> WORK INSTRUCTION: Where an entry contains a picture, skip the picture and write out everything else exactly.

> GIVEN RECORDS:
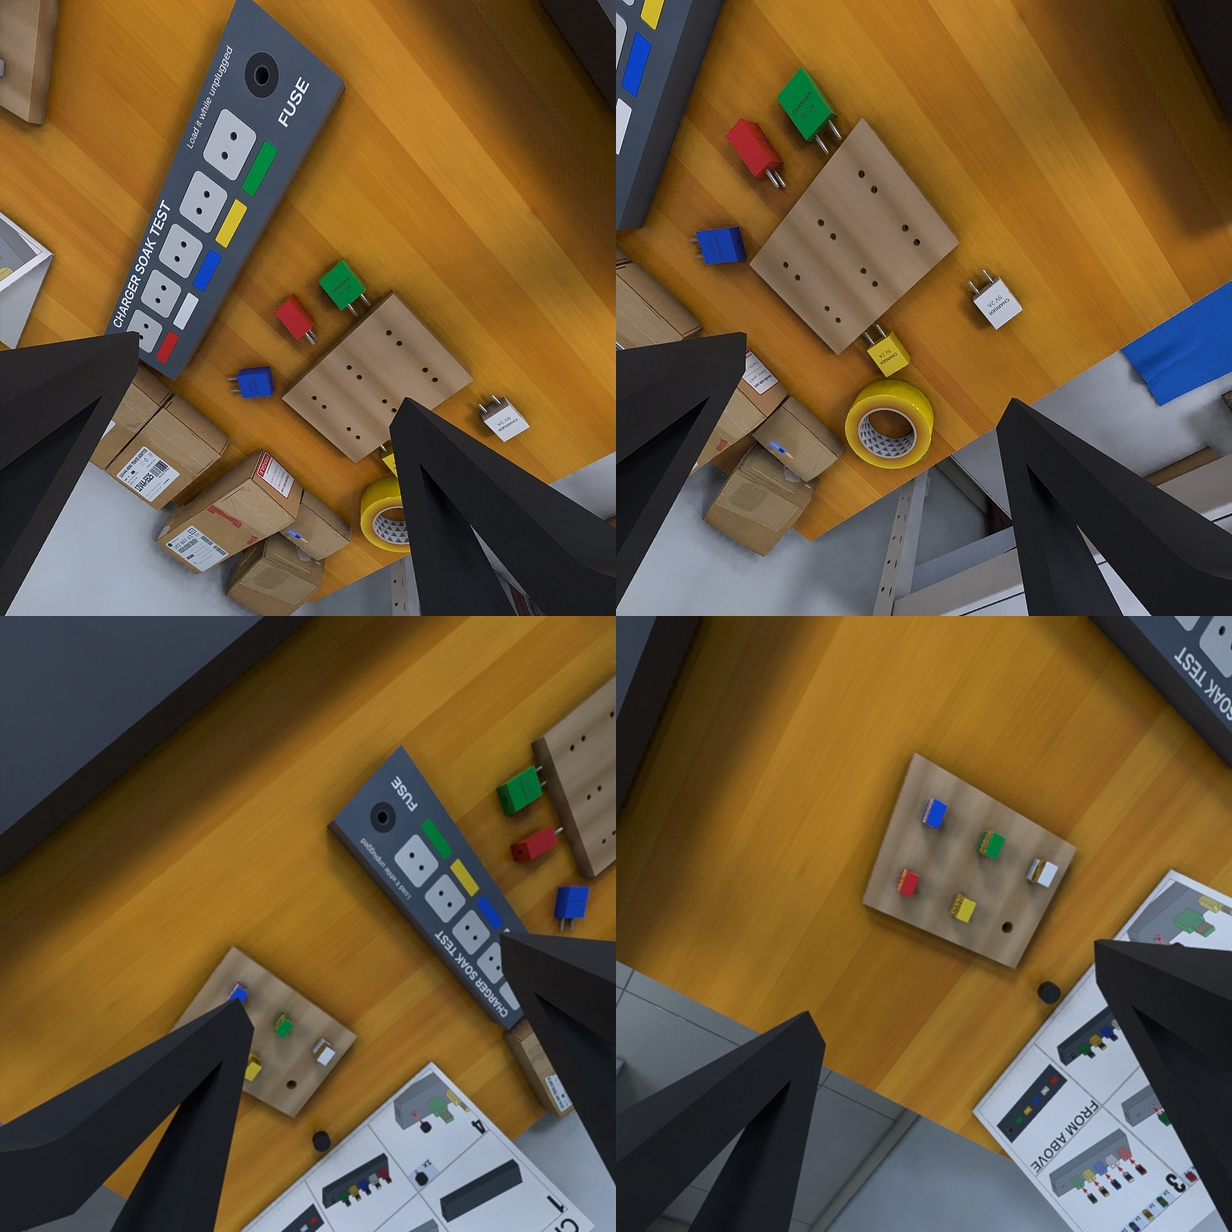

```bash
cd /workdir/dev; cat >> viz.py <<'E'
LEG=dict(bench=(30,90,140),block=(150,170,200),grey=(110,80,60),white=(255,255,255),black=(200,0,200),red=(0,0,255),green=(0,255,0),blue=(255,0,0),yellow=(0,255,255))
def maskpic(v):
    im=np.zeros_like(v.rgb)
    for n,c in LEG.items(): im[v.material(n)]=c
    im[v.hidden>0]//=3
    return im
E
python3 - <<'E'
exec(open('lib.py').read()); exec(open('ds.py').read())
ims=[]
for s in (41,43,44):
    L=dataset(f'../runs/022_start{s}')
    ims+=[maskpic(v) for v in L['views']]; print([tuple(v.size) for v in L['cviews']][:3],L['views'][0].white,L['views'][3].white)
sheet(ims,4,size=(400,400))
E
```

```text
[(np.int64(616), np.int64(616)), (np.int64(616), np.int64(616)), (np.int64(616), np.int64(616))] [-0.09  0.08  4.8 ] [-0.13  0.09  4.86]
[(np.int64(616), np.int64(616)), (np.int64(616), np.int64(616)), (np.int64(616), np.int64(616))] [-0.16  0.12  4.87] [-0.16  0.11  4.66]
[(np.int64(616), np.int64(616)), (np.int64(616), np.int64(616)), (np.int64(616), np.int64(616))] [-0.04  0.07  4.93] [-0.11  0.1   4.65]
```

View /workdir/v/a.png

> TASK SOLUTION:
```bash
cd /workdir/dev; cat >> viz.py <<'E'
LEG=dict(bench=(30,90,140),block=(150,170,200),grey=(110,80,60),white=(255,255,255),black=(200,0,200),red=(0,0,255),green=(0,255,0),blue=(255,0,0),yellow=(0,255,255))
def maskpic(v):
    im=np.zeros_like(v.rgb)
    for n,c in LEG.items(): im[v.material(n)]=c
    im[v.hidden>0]//=3
    return im
E
python3 - <<'E'
exec(open('lib.py').read()); exec(open('ds.py').read())
ims=[]
for s in (41,43,44):
    L=dataset(f'../runs/022_start{s}')
    ims+=[maskpic(v) for v in L['views']]; print([tuple(v.size) for v in L['cviews']][:3],L['views'][0].white,L['views'][3].white)
sheet(ims,4,size=(400,400))
E
```

```text
[(np.int64(616), np.int64(616)), (np.int64(616), np.int64(616)), (np.int64(616), np.int64(616))] [-0.09  0.08  4.8 ] [-0.13  0.09  4.86]
[(np.int64(616), np.int64(616)), (np.int64(616), np.int64(616)), (np.int64(616), np.int64(616))] [-0.16  0.12  4.87] [-0.16  0.11  4.66]
[(np.int64(616), np.int64(616)), (np.int64(616), np.int64(616)), (np.int64(616), np.int64(616))] [-0.04  0.07  4.93] [-0.11  0.1   4.65]
```

View /workdir/v/a.png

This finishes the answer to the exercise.